## 31.26 Weil divisors

We will introduce Weil divisors and rational equivalence of Weil divisors for locally Noetherian integral schemes. Since we are not assuming our schemes are quasi-compact we have to be a little careful when defining Weil divisors. We have to allow infinite sums of prime divisors because a rational function may have infinitely many poles for example. For quasi-compact schemes our Weil divisors are finite sums as usual. Here is a basic lemma we will often use to prove collections of closed subschemes are locally finite.

Lemma 31.26.1. Let $X$ be a locally Noetherian scheme. Let $Z \subset X$ be a closed subscheme. The collection of irreducible components of $Z$ is locally finite in $X$.
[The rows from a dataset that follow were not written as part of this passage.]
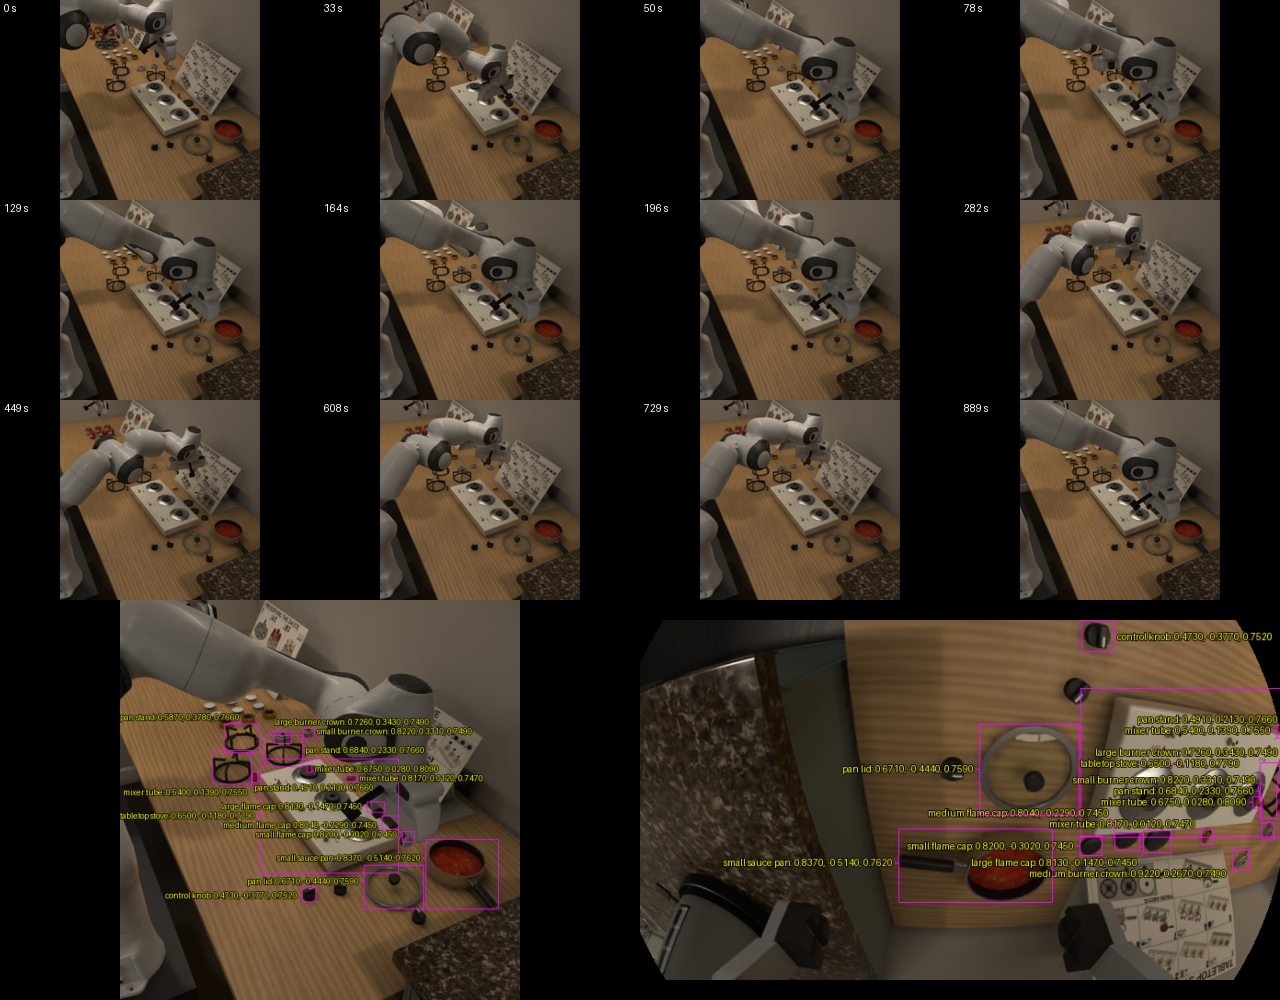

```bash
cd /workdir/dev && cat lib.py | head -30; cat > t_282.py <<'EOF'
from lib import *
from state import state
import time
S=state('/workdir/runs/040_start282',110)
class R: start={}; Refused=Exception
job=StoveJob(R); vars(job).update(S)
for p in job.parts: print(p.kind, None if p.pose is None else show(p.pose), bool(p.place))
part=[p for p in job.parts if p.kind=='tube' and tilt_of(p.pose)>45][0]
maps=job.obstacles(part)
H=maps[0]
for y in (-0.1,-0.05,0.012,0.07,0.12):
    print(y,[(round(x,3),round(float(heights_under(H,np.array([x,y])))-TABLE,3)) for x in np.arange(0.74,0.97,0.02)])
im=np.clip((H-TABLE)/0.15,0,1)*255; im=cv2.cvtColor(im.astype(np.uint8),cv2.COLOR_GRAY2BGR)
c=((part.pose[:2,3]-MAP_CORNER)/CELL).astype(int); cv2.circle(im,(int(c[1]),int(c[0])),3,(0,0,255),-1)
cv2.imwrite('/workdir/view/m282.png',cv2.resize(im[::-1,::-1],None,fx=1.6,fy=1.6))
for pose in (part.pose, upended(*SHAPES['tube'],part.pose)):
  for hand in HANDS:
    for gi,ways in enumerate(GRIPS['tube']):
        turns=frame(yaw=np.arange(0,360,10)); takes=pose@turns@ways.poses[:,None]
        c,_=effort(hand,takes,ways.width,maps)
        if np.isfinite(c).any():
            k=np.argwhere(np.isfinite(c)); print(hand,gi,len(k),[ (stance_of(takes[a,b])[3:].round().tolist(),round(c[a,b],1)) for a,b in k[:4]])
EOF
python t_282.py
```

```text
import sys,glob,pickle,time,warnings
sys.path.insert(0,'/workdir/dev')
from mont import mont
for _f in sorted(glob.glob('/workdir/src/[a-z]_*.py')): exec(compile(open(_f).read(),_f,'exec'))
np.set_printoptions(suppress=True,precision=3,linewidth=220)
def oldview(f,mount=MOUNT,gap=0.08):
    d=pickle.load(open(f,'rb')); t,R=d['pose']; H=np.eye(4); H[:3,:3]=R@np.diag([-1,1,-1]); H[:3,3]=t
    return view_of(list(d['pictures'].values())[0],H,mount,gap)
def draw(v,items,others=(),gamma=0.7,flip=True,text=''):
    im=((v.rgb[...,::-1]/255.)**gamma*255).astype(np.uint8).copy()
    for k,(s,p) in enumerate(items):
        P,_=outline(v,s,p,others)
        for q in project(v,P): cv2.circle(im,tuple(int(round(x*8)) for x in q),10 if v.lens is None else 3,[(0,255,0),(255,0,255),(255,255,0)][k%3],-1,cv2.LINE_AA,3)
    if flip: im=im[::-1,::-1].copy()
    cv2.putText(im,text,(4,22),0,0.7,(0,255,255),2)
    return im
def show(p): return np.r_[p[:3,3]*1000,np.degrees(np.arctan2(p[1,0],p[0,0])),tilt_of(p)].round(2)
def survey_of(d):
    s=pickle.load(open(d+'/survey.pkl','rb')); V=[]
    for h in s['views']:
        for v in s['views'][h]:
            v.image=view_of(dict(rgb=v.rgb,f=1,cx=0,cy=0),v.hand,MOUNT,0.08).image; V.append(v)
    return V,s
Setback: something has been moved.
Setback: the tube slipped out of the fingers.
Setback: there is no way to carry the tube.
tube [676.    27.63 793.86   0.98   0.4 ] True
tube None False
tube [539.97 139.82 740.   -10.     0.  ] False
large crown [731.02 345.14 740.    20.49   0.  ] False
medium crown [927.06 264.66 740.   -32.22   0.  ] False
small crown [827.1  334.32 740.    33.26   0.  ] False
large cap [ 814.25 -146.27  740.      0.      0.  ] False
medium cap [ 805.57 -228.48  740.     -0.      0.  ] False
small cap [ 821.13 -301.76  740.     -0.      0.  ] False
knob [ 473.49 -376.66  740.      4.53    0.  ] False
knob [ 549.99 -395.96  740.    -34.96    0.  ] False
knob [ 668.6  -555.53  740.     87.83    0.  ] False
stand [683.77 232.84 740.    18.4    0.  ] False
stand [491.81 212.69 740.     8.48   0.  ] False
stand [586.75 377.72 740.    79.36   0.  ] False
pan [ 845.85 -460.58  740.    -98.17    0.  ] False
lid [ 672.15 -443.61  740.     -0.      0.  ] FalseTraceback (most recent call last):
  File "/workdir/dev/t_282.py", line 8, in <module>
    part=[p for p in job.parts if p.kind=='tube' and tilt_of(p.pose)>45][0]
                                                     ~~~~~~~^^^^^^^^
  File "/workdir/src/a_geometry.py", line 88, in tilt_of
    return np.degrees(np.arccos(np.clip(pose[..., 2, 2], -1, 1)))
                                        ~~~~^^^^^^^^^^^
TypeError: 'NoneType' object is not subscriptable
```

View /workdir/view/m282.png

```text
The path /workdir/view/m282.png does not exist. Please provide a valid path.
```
Proof. Let $U \subset X$ be a quasi-compact open subscheme. Then $U$ is a Noetherian scheme, and hence has a Noetherian underlying topological space (Properties, Lemma 28.5.5). Hence every subspace is Noetherian and has finitely many irreducible components (see Topology, Lemma 5.9.2). $\square$

Recall that if $Z$ is an irreducible closed subset of a scheme $X$, then the codimension of $Z$ in $X$ is equal to the dimension of the local ring $\mathcal{O}_{X, \xi }$, where $\xi \in Z$ is the generic point. See Properties, Lemma 28.10.3.

Definition 31.26.2. Let $X$ be a locally Noetherian integral scheme.

1. A prime divisor is an integral closed subscheme $Z \subset X$ of codimension $1$.

2. A Weil divisor is a formal sum $D = \sum n_ Z Z$ where the sum is over prime divisors of $X$ and the collection $\{ Z \mid n_ Z \not= 0\}$ is locally finite (Topology, Definition 5.28.4).

The group of all Weil divisors on $X$ is denoted $\text{Div}(X)$.

Our next task is to define the Weil divisor associated to a rational function. In order to do this we use the order of vanishing of a rational function along a prime divisor which is defined as follows.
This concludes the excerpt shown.